Touching that immeasurable depth of feeling for hiking again now, we are both welcomed within an intimate embrace, and at the same time feel like there is a foreign presence that was not there but only a year ago. The intimate embrace comforts us and the new foreign taste of feeling excites us. We know hiking, we lived hiking, we know every shape and contour of its body. One may say that we have distanced ourselves away from it long enough for it to take upon its own new characteristics, but we feel it is something different. The foreign presence is not in the hiking itself, but lies somewhere deeper. It is inside of us, we are that foreign presence. 

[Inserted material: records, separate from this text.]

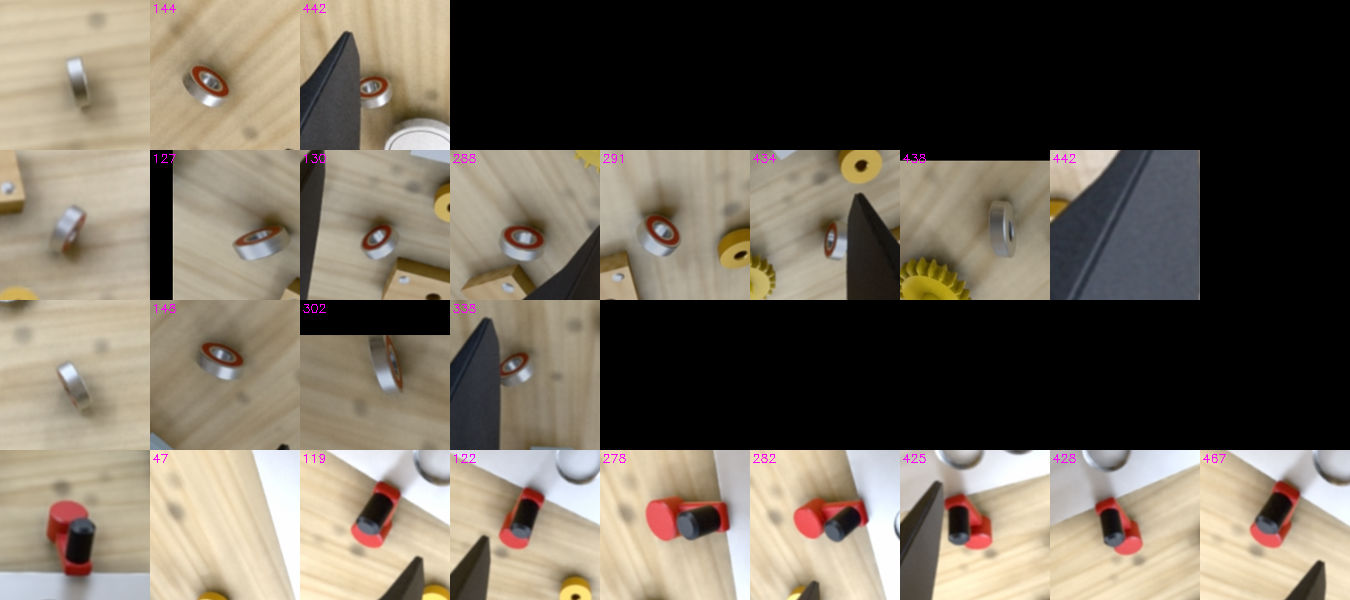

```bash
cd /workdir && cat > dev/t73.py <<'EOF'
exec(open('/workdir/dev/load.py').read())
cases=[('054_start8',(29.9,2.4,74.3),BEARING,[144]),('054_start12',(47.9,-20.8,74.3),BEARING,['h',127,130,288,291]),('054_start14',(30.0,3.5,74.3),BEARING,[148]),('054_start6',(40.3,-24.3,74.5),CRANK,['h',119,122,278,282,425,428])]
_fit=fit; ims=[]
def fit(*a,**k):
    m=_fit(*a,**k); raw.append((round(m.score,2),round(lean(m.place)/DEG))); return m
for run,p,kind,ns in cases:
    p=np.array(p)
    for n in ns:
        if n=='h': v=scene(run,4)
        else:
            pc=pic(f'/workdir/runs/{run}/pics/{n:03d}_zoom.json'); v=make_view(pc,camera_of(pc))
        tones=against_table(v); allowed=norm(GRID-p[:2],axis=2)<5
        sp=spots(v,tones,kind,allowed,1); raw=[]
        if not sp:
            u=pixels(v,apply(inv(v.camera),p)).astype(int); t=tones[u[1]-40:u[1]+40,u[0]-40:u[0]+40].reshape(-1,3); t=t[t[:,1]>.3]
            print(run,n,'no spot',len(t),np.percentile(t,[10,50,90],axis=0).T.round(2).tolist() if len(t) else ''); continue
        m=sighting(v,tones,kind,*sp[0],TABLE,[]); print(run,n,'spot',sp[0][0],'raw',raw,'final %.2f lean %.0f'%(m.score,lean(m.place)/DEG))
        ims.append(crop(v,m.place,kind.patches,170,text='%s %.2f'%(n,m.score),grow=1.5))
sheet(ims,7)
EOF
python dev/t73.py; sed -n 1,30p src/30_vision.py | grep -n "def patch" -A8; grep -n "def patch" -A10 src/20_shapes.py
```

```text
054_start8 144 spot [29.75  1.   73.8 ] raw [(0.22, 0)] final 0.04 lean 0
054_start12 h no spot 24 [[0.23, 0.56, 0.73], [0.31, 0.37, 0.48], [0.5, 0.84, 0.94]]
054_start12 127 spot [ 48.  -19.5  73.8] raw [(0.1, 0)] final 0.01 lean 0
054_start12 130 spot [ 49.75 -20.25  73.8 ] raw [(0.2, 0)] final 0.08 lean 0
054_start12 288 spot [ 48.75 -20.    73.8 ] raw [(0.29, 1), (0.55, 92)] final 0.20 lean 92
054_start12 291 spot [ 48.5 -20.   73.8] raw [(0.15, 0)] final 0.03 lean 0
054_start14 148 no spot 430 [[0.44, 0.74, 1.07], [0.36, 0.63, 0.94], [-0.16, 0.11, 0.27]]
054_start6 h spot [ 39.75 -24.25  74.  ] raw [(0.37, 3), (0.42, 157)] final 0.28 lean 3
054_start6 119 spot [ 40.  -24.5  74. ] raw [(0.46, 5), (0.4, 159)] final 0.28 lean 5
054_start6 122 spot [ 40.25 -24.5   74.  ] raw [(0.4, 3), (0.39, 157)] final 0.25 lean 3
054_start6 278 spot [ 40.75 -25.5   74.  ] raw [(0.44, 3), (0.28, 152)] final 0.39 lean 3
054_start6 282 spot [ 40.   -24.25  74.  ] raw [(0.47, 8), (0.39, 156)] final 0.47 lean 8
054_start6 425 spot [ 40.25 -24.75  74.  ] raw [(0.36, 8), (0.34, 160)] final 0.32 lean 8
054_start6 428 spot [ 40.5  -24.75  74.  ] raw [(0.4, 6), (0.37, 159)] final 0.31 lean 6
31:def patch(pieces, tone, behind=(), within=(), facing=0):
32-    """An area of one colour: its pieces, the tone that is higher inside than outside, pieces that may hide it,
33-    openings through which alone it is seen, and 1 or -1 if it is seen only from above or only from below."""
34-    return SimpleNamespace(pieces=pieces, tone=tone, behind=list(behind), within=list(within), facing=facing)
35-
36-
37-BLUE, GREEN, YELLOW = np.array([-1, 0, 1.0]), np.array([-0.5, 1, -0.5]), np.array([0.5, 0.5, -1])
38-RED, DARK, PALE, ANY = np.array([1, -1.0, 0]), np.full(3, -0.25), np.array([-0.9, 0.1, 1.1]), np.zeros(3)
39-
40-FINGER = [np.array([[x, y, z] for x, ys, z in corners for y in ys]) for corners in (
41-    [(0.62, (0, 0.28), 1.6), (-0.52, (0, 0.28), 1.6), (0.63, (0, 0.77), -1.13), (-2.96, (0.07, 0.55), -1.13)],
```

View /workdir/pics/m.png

We have changed, and while we feel for the better, we can only hope that remains true. It would have been unfathomable if you had asked us years ago, if we would ever take a break from hiking. In fact, we would have been incredibly puzzled, as it was not even a thought that would have ever occurred to us. Hiking is simply what we did, it was our life, of course we would be hiking as soon as the winter thawed once more. 

 

An elephant, a giraffe, a hiker, a person.

 

It is an incredible gift that we have now had the capacity, time and breath to understand. What would have felt like a punishment years ago, is the very growth we have so craved. Our depth of life has deepened now from both on trail time and off trail time. A balance that had been lacking has been restored and we now can see clearly the very questions that troubled us in New Zealand have answers. 


You probably have been yelling at us this entire article about our lack of common sense for seeing what was so blatantly clear. The answers for you may have been easy to see all along, but as we have said we are wired, for better or worse, with a single-minded pursuit. Even if the answers were hidden right next to us all along, similar to a horse (or stubborn mule) with blinders on, we can only see when we change direction. 


The answers could only be seen when we changed that direction. Our love, passion, and joy for hiking are as strong as ever, they were never lost, only shrouded in our blinded pursuit. A pursuit that was necessary and loved for years, but one that at one point become the very blinders we fought against. Now with the blinders removed we can move forward. 


We need both in life, time on the trail and time off the trail. We now can wholeheartedly say we will return because it is our choice, not because it is our blinded pursuit. How that return will look, we are still unsure. Yet, we no longer have that queasy stomach of doubt, and we know it is what we truly desire, to walk simply for the joy of walking. 


While we may only pursue blended hikes into the normalcy of life or may one day return and pursue it with the intensity that still burns within us, we do not yet know. How the ratio of on trail to off trail will play out we cannot say for certain. Will it be overseas, will it be exploring the riches out West that brought the pioneers of the gold rush but continue to bring hikers to the same unfathomable wealth, or will it be through the beautiful plains of the Midwest, and history of the East, we have no idea. We cannot say for certain how, when and where this life will bring us, but we can now say for certain we will be there with joy, as we have found balance. 

 

Take that breath.

 

Feel the air fill your lungs, feel your chest rise and fall, and feel that moment in that breath. The world drops away, the pressures of life ease, the thoughts quiet, and you breathe for physical necessity but also for peace. Feel that breath for the growth you have found, and feel that breath of the mountains calling you home once more. 


Sincerely,

Constantine

ElevenSkys


P:S: ElevenSkys will always remain a part of that balance, and we thank you for continuing to be a part of our family. Thank you for your patience with us and we look forward to being there for you in your gear decisions and just as importantly seeing you out there finding your joy, whether on trail or off trail, in the life you pursue!